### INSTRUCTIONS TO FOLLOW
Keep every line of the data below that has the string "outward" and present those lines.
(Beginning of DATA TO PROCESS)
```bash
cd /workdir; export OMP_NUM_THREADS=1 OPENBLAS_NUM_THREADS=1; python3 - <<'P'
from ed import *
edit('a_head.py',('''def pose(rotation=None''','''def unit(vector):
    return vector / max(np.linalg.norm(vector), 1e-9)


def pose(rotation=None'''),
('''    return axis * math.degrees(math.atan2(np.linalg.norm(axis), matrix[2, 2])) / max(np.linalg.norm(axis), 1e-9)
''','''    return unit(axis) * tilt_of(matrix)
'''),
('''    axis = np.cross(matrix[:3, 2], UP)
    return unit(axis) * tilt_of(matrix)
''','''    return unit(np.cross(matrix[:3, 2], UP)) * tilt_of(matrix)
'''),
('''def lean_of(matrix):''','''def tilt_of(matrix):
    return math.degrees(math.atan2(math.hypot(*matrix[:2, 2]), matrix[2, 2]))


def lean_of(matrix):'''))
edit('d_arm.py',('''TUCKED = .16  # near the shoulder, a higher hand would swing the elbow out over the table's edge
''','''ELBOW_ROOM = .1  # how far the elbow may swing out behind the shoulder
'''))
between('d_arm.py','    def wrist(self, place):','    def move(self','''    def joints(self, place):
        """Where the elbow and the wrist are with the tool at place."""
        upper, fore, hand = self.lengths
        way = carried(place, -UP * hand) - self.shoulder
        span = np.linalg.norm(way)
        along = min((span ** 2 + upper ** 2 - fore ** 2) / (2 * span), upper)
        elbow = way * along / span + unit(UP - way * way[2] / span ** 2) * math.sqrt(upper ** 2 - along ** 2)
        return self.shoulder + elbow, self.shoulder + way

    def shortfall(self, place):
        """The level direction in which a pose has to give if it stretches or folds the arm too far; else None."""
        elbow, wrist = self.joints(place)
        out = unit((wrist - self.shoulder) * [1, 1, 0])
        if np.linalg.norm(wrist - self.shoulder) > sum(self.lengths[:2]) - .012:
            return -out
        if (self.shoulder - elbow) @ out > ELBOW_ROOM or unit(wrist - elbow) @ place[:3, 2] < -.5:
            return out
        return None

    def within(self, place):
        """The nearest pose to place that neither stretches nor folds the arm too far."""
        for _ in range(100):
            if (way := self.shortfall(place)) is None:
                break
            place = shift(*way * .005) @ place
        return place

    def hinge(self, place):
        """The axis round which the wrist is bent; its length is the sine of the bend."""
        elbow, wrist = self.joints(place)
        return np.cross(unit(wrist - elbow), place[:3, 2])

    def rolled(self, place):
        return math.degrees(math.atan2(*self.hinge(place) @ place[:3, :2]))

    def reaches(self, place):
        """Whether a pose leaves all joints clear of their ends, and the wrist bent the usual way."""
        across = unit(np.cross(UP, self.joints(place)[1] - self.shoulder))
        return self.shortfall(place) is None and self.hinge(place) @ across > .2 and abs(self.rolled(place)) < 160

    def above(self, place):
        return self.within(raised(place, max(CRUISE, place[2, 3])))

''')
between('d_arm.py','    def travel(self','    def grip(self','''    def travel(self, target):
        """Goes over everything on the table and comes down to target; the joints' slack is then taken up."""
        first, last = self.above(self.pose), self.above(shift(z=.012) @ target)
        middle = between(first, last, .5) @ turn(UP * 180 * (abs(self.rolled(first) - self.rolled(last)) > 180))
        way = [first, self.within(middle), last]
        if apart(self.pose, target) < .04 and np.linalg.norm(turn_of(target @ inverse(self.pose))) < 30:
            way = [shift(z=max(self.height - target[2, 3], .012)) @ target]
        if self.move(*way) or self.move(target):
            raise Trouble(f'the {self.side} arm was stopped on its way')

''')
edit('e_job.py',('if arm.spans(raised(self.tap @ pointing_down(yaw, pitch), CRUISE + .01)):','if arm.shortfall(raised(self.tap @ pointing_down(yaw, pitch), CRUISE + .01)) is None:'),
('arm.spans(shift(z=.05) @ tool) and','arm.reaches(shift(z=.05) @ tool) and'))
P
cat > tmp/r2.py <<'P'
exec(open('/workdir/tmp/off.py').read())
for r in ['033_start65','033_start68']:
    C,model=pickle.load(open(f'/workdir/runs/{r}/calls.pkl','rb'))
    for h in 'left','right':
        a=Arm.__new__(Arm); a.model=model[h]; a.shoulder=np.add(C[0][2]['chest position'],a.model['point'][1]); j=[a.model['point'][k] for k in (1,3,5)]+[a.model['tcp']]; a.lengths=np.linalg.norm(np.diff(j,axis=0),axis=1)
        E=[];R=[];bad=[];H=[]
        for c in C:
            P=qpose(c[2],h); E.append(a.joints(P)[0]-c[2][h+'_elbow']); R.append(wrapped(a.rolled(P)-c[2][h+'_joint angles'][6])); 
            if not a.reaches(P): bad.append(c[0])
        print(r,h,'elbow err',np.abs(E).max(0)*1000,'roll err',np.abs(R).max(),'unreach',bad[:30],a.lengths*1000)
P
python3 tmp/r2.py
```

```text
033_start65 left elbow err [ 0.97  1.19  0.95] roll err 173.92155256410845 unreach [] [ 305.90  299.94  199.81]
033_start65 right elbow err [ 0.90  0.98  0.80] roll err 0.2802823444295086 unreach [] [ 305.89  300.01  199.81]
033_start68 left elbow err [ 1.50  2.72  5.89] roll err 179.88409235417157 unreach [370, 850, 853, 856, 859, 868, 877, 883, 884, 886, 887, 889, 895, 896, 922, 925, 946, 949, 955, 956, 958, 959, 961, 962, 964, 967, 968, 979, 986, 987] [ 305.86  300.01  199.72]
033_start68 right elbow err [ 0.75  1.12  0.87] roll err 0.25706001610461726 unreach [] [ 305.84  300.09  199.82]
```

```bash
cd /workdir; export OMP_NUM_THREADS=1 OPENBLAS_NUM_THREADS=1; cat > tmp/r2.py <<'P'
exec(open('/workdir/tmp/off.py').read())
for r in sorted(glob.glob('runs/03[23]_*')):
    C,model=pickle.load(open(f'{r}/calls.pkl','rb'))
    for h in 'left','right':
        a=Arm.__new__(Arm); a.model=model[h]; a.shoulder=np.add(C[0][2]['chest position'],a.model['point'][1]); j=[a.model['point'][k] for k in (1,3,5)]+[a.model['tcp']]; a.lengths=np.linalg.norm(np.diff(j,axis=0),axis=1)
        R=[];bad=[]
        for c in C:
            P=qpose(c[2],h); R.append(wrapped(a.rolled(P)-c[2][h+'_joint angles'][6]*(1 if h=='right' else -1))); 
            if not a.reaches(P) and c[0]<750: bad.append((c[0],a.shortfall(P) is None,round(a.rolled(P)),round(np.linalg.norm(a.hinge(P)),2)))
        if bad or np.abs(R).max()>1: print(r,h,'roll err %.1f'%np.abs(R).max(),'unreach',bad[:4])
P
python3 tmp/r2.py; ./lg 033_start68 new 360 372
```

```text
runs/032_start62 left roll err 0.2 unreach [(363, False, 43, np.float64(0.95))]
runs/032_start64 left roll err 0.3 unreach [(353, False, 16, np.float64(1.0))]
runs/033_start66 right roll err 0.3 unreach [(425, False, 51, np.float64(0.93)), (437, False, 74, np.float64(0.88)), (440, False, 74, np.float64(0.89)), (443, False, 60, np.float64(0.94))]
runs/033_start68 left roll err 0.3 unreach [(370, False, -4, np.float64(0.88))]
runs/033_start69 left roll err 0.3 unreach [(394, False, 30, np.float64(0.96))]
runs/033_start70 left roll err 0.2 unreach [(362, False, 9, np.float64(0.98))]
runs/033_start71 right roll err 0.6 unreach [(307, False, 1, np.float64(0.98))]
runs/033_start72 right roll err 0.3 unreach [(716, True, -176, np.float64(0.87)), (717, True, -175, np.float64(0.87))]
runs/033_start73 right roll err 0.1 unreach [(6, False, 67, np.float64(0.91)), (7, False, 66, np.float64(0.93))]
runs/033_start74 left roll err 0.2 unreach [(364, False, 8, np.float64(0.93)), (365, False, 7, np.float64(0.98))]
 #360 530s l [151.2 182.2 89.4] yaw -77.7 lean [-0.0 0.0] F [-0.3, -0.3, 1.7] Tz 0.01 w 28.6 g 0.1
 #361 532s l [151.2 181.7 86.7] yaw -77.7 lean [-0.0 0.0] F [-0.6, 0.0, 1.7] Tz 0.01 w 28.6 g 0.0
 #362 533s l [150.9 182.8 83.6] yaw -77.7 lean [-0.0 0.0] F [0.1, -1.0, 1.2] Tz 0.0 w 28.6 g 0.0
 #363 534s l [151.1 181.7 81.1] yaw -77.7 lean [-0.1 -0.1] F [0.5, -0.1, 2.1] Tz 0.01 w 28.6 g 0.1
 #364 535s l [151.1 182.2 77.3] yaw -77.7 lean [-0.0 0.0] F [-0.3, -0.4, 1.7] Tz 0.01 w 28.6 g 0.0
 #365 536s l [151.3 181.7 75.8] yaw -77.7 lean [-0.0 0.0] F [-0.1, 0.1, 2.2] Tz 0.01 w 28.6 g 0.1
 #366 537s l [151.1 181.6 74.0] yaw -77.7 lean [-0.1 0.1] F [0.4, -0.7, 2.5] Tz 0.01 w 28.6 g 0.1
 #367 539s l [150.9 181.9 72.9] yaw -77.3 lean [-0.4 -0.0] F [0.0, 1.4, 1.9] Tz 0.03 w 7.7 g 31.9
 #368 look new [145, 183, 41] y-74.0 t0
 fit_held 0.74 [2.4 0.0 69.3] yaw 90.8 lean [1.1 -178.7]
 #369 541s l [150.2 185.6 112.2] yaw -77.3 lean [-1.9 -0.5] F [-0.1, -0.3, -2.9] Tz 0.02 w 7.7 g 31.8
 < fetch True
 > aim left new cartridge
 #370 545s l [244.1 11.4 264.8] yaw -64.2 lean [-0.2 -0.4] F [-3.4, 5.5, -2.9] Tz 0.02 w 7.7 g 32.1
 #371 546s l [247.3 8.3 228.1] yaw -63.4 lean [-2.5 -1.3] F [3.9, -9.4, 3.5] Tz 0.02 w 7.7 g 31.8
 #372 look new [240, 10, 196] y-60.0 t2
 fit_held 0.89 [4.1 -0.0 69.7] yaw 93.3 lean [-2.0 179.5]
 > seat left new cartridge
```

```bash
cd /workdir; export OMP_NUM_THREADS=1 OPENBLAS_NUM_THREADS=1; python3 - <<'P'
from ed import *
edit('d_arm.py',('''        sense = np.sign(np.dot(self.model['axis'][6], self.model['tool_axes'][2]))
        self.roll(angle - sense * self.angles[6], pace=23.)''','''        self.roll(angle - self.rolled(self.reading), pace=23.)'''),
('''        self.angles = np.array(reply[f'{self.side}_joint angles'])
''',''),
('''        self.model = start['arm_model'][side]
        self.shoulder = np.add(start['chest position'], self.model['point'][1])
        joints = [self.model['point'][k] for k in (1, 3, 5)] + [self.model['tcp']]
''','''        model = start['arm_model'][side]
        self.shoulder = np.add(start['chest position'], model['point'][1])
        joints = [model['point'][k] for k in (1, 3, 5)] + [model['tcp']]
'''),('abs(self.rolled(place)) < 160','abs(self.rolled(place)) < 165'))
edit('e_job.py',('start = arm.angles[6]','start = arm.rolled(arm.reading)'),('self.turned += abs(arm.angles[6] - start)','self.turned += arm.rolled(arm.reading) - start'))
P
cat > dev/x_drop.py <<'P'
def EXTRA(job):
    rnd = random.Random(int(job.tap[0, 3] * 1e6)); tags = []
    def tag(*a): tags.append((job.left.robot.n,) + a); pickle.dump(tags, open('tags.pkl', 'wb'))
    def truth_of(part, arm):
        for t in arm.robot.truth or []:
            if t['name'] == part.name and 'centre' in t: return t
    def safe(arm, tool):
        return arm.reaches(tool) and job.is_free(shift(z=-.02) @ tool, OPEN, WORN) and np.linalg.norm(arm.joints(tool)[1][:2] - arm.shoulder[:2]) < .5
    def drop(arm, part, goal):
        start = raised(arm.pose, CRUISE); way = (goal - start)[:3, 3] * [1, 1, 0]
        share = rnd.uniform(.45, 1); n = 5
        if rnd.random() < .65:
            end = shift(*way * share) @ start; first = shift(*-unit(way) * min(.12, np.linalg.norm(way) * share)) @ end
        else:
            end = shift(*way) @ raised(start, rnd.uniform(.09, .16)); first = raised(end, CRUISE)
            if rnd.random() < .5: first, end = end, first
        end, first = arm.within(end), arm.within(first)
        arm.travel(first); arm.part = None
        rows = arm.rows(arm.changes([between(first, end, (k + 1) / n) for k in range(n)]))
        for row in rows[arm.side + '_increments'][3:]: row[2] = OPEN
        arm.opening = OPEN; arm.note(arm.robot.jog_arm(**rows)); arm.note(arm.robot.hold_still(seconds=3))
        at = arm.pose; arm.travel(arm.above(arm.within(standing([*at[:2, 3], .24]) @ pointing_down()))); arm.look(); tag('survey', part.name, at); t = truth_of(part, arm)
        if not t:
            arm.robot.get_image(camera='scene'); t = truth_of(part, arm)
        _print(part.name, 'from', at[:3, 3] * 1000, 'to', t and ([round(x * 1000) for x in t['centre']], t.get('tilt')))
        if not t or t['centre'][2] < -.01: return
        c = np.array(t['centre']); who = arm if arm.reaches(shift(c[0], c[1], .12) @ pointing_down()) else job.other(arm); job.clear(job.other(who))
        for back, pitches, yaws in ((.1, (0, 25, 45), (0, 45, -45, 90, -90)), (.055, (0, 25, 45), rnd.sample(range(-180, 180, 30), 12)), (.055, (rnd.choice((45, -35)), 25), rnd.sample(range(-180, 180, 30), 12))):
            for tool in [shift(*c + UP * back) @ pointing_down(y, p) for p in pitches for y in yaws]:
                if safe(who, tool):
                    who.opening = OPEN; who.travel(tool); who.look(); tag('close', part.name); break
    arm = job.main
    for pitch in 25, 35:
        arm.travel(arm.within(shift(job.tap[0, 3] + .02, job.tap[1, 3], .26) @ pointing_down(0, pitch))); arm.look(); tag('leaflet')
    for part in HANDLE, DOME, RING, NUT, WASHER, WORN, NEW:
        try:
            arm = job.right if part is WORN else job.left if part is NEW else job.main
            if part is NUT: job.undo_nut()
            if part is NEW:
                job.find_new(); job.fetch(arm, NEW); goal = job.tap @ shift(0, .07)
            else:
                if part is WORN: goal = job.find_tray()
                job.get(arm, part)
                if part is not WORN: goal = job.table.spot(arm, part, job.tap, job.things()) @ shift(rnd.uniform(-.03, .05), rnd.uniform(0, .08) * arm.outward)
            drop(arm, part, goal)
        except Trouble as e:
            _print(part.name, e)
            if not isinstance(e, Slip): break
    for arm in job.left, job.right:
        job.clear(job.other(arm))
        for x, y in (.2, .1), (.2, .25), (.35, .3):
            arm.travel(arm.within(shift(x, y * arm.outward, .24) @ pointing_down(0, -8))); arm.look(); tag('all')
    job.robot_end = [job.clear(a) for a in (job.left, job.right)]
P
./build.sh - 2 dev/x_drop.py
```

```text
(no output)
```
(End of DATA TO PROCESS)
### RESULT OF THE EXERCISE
                if part is not WORN: goal = job.table.spot(arm, part, job.tap, job.things()) @ shift(rnd.uniform(-.03, .05), rnd.uniform(0, .08) * arm.outward)
            arm.travel(arm.within(shift(x, y * arm.outward, .24) @ pointing_down(0, -8))); arm.look(); tag('all')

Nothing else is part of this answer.